To be fair I haven't exactly turned my life around. He was a compulsive gambler so quite different from your husband in that way but very similar in the way he treated me. It's hard to describe really other than he saw me as being on a whole different level far beneath the children. I remember one incident when I had the very worst flu and was in bed feeling horrendous. He had gone off to work and popped home during the day as he'd forgotten something. I heard him come in and honestly expected him to come upstairs to see if I needed anything, but no. He just picked up what he needed and left. I didn't leave, I threw him out last summer. Even then though I gave him another chance but by January I'd seen the light and told him it was final, and it is.

You say no one in the world will love your children the way he does, but what about loving you. One day your children will be gone and then what?

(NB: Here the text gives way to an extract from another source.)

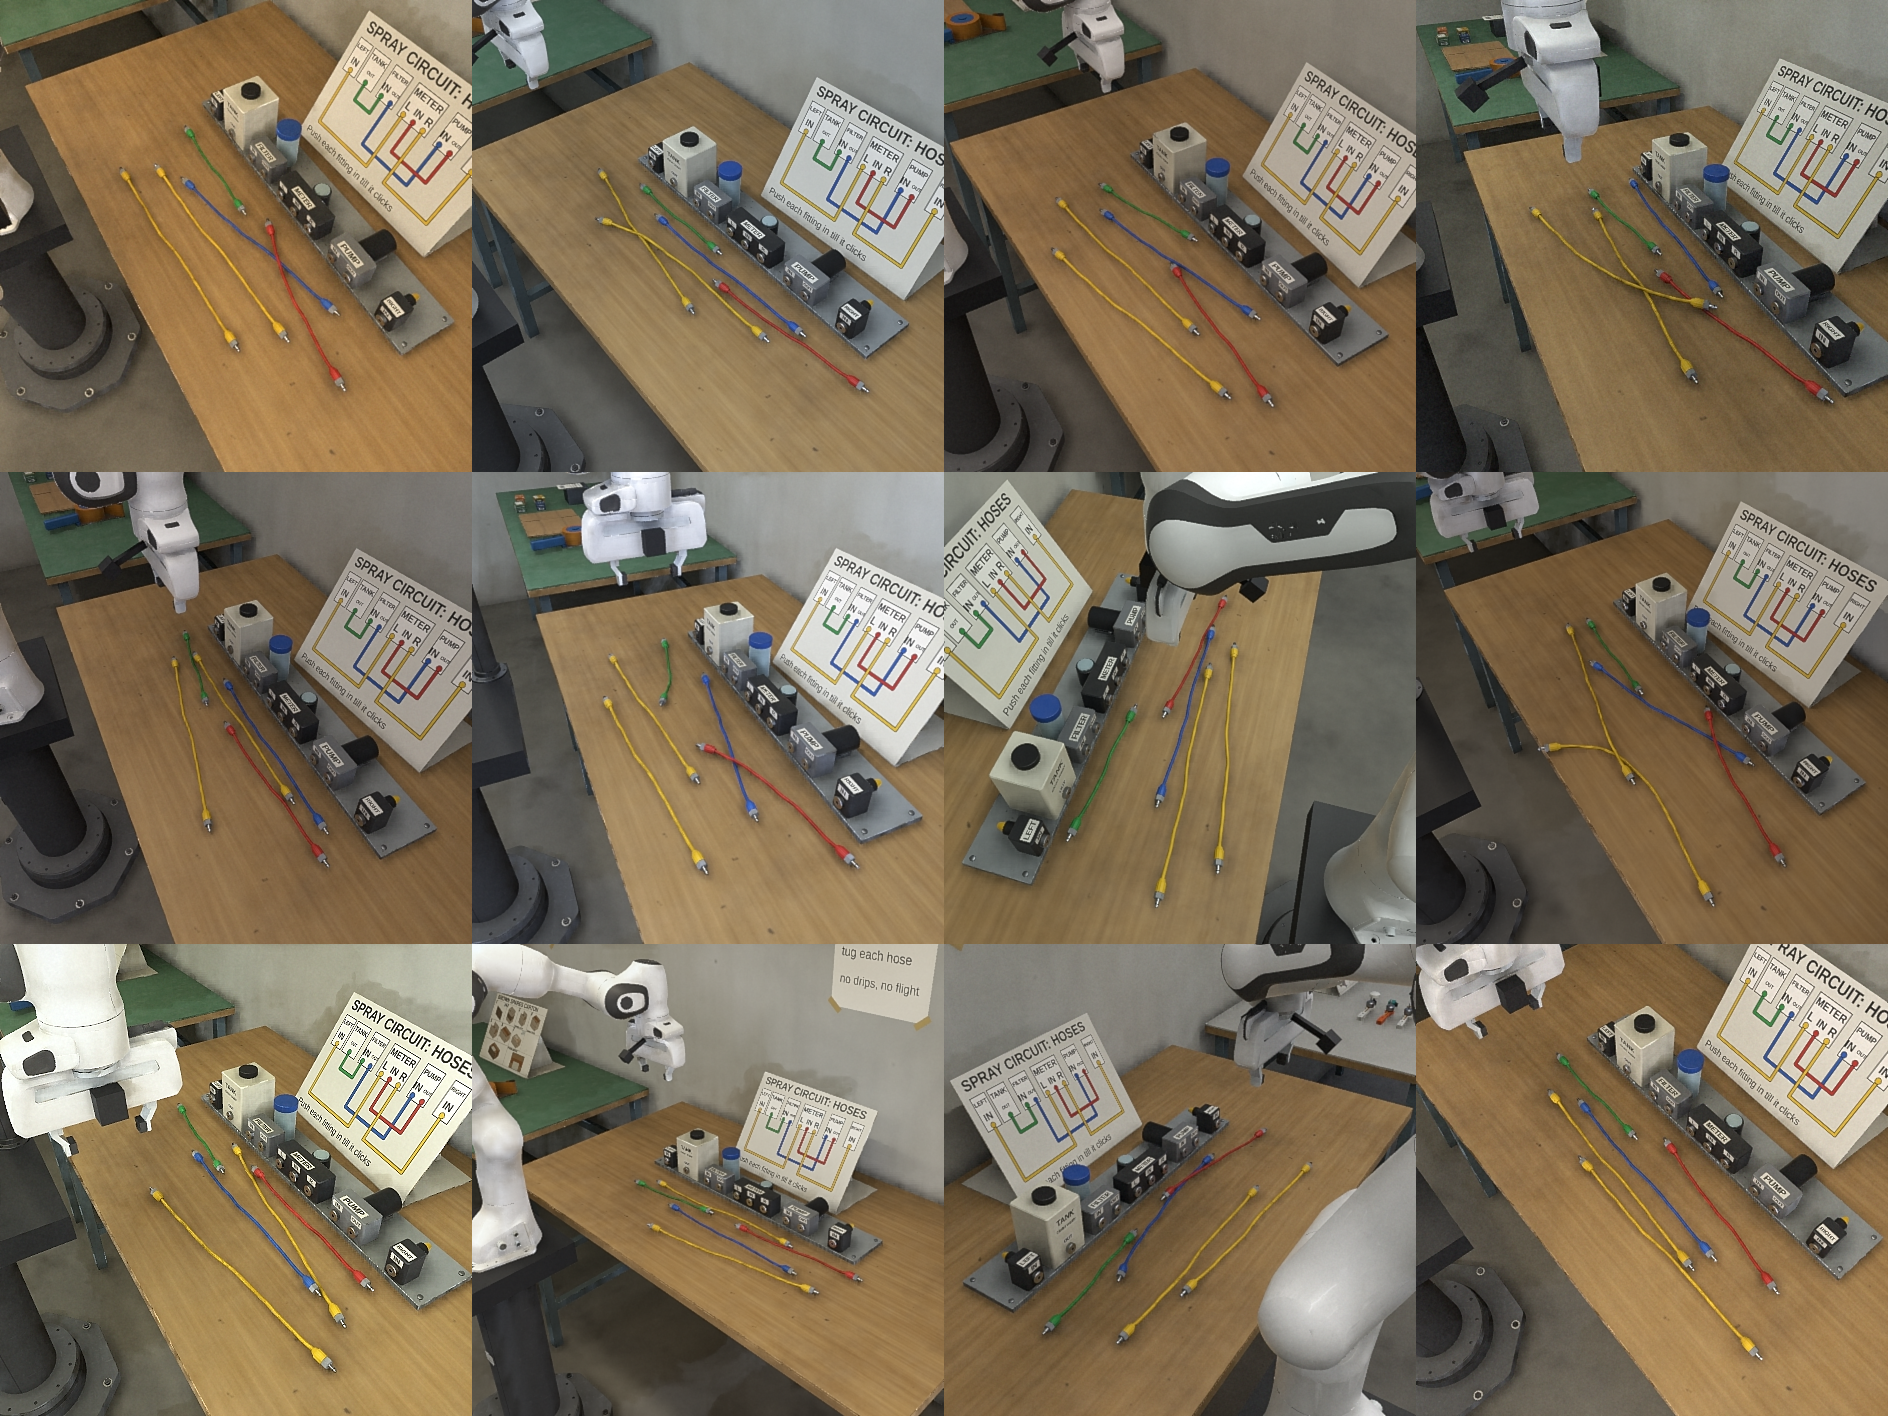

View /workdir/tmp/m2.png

Sometimeitrains · 14/03/2018 05:52

Hope you are doing bettet op. Noticed yhat you answered some ofy questions so a few comments.
Instead of selling the house could he not offer you a financial settlement where he pays you your percentage of the estimated value and keeps it. Then you wouldnt have "kicked him out the house."
However I think its a huge assumption that people would think that way equally people could think if he kept the house"what does a single man want with it why would he put his kids on the street"
Nevertheless please dont make decisiobs based on what people will think. One day those same people wont think about you at all because they are busy living their lives while you are misserable because of worry.

"He plays with the kids"
Is that all being a parent is?? If he had them on his own for a week are you confident he wpuld cope? That aside its good that they are his priority but you need to be too that eas part of the commitment mad

Sometimeitrains · 14/03/2018 06:03

Sorry pressed post in error. Should read commitment made on your wedding day. If his efforts are all around what he sees as important without taking your needs into consideration then he isnt staying true to that commitment. There needs to be balance.
Perhaps counselling will help you both find that or be a bit of a reminder.